Kalpana (Hindi, 1948) - EDIT: Found! See this post.   Directed by and starring Uday Shankar, the “Father of Modern Indian Dance,” Kalpana (Imagination) is said to contain some fantastic dance performances.  I’ve become quite fascinated by Uday Shankar and found this very interesting and thought-provoking set of articles about him.  Uday took Indian classical and folk dance traditions and blended them with Western ballet and other world dances and his dance company was instrumental in shaping Western perception of Indian dance, though in India his dance was apparently viewed with skepticism by some when compared with traditional, ancient dance forms such as Bharatanatyam being revived surrounding the time of India‘s independence. I am mesmerized by the pictures from the film and can only imagine how visually stunning the choreography must be. 
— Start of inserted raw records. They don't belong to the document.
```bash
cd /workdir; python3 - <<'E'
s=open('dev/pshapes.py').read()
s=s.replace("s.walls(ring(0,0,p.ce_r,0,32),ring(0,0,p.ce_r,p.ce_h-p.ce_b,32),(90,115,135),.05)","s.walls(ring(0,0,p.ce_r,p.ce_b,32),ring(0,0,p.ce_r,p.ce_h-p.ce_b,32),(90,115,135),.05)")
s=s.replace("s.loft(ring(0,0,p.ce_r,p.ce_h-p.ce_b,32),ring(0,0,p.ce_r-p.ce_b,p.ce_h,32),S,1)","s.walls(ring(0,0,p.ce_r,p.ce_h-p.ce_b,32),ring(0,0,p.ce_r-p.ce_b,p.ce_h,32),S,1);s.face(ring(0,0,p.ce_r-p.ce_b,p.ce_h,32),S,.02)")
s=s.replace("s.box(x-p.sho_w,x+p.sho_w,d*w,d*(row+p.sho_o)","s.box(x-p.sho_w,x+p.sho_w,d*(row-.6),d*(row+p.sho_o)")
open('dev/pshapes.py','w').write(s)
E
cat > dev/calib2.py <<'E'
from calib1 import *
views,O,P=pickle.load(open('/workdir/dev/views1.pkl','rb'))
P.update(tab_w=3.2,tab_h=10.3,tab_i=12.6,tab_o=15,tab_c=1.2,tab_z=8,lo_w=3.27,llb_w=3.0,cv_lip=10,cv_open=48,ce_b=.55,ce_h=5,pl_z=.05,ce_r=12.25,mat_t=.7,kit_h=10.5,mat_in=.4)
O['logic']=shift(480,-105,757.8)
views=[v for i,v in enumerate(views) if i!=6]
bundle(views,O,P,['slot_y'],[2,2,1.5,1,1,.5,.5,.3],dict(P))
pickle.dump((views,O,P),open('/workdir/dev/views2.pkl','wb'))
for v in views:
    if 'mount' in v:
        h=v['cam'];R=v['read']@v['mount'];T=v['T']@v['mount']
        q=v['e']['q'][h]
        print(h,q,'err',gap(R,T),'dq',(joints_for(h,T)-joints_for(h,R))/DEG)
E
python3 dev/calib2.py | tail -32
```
As Richard previously blogged about, the only known print of Kalpana is severely damaged and Martin Scorsese has taken up the effort of restoring it.  This article claims that heat and humidity damaged the copy and that “partial prints of what is left of the original of Kalpana have been duplicated by the National Film Archives of India (NFAI) and are now stored in temperature-controlled vaults in a purpose-built facility near the city of Pune, but Scorsese's foundation hopes to reconstitute the film in its original version for general release.  Digitalisation and restoration is required…"  I find this curious though given that some commenters on Richard’s blog posts about the film and a cinematographer online claim to have seen the film (and one person notes that it gets screened yearly at the Uday Shankar Dance Festival).  If there indeed is only one print of the film and it is terribly damaged, how could all these people have seen it in different locations?  Me thinks there are more prints floating around...
Rangam (Malayalam, 1985) - EDIT: Found! If you thought Vanaprastham was the first time Mohanlal attempted the role of a Kathakali dancer, you would be mistaken!  He appears to have done a similar role way back in 1985 in Rangam (Stage).  I was so excited to find images from the film’s L.P at Jay’s World of Music blog. Just look at the stunning Kathakali costuming!  To add to my excitement, Shobana is pictured wearing a dance practice sari, so I’m sure that this film contains some fantastic dances.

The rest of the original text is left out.